– di Niccolò Poli.
La Suprema Corte, con sentenza n. 5487/2019, torna in tema di onere probatorio (per responsabilità medica) relativo al nesso di causalità ed al principio di “vicinanza” della prova.
Il caso prende le mosse dal decesso di un paziente, recatosi per ben tre volte presso la struttura ospedaliera, avvenuto per ischemia cardiaca, occorsa 40 minuti dopo le ultime dimissioni.
Lamentano i parenti danneggiati che ove si fossero svolti i debiti accertamenti clinici si sarebbe potuto evitare l’evento e che qualora il paziente non fosse stato “rapidamente” dimesso gli operatori del Pronto Soccorso sarebbero potuti intervenire prontamente ed evitare l’evento nefasto.
Il caso, sottoposto in prima istanza a procedimento penale, si era concluso con una richiesta di archiviazione a fronte delle risultanze peritali, le quali avevano accertato che, da un punto di vista penalistico – ove in tema di nesso di causalità vige il principio della “ragionevole certezza” – non sussistevano elementi probatori atti a supporto dell’azione penale. La prima sentenza precisava tuttavia come, da un punto di vista civilistico – ove invece vige il principio del “più probabile che non” – si sarebbe trovata “ampia dignità” della pretesa.
La Corte d’Appello di Venezia, riformando la sentenza di primo grado, affermava che “il Tribunale aveva attribuito rilevanza causale al fatto della mancata presenza del de cuius presso il PS al momento dell’episodio, presumibilmente ischemico, che lo condusse al decesso e, quindi, al fatto del mancato utilizzo tempestivo del defibrillatore, sicché l’omissione imputata ai sanitari del Presidio di Guardia Medica non si è inserita nella serie causale che ha condotto all’evento di danno, ma si configura come una sorta di occasione mancata.
Pertanto per la Corte d’Appello, anche ove il paziente si fosse trovato presso la struttura sanitaria al momento del fatto, non era stato provato dai danneggiati se ivi vi fosse personale di PS pronto ad intervenire e se l’utilizzo del defibrillatore avrebbe evitato l’evento nefasto.
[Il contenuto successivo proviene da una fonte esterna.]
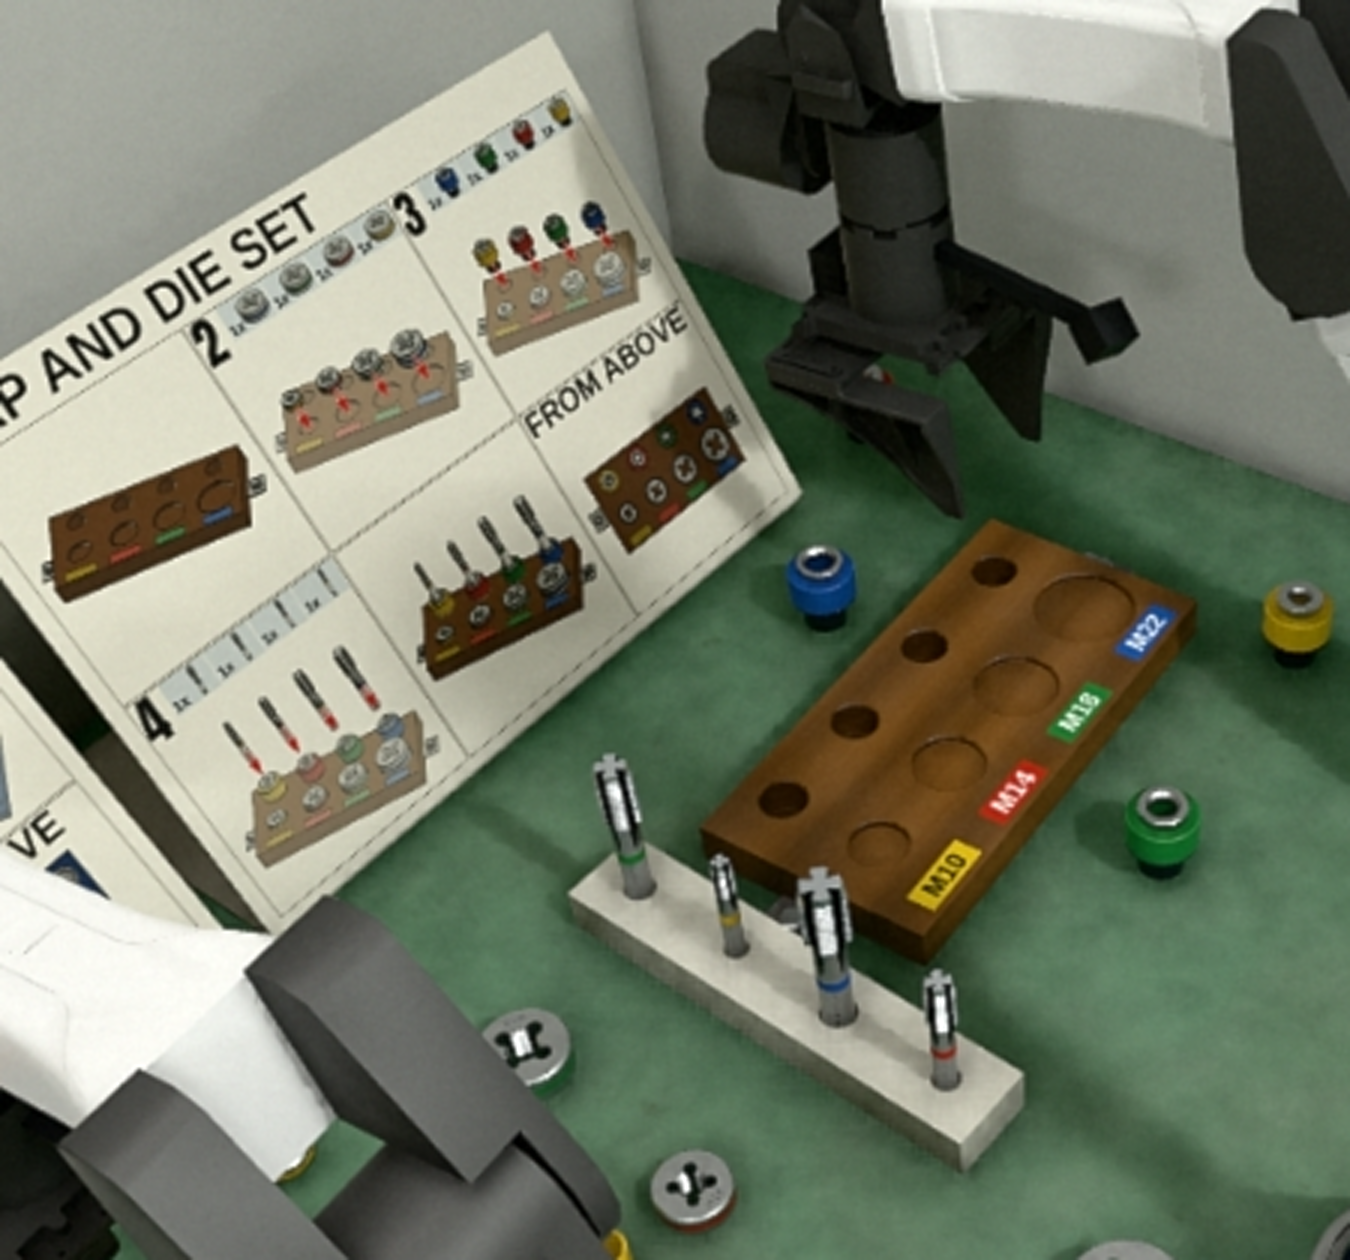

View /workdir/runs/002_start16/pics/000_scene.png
La Cassazione ha affermato i principi da applicarsi in tema di responsabilità per attività medico-chirurgica statuendo che “nei giudizi risarcitori da responsabilità sanitaria, si delinea un duplice ciclo causale, l’uno relativo all’evento dannoso, a monte, l’altro relativo all’impossibilità di adempiere, a valle. Il primo, quello relativo all’evento dannoso, deve essere provato dal creditore/danneggiato, il secondo, relativo alla possibilità di adempiere, deve essere provato dal debitore/danneggiante. Mentre il creditore deve provare il nesso di causalità fra l’insorgenza (o l’aggravamento) della patologia e la condotta del sanitario (fatto costitutivo del diritto), il debitore deve provare che una causa imprevedibile ed inevitabile ha reso impossibile la prestazione (fatto estintivo del diritto)”. Per tale effetto la Corte ha affermato che “una volta che il danneggiato abbia dimostrato che l’aggravamento della situazione patologica (o l’insorgenza di nuove patologie per effetto dell’intervento) è causalmente riconducibile alla condotta dei sanitari sorge per la struttura sanitaria l’onere di provare che l’inadempimento, fonte del pregiudizio lamentato dall’attore, è stato determinato da causa non imputabile“.
Nel rispetto del principio del “più probabile che non” la Corte ha ritenuto sussistente il nesso di causalità tra la condotta negligente (posta in essere nel corso delle tre visite) e l’evento nefasto occorso, rilevando altresì come invece il nosocomio non avesse in alcun modo provato la sussistenza di una causa non imputabile atta ad interrompere il nesso causale.
In tema di responsabilità medica questo studio ribadisce (in base alla propria esperienza) come diventi sempre più importante una valutazione di insieme di tutti gli aspetti della vicenda che, agli occhi di un non esperto, potrebbe sembrare di pronta e facile soluzione ma che invece, da un punto di vista giuridico, rileva non poche insidie e complessità.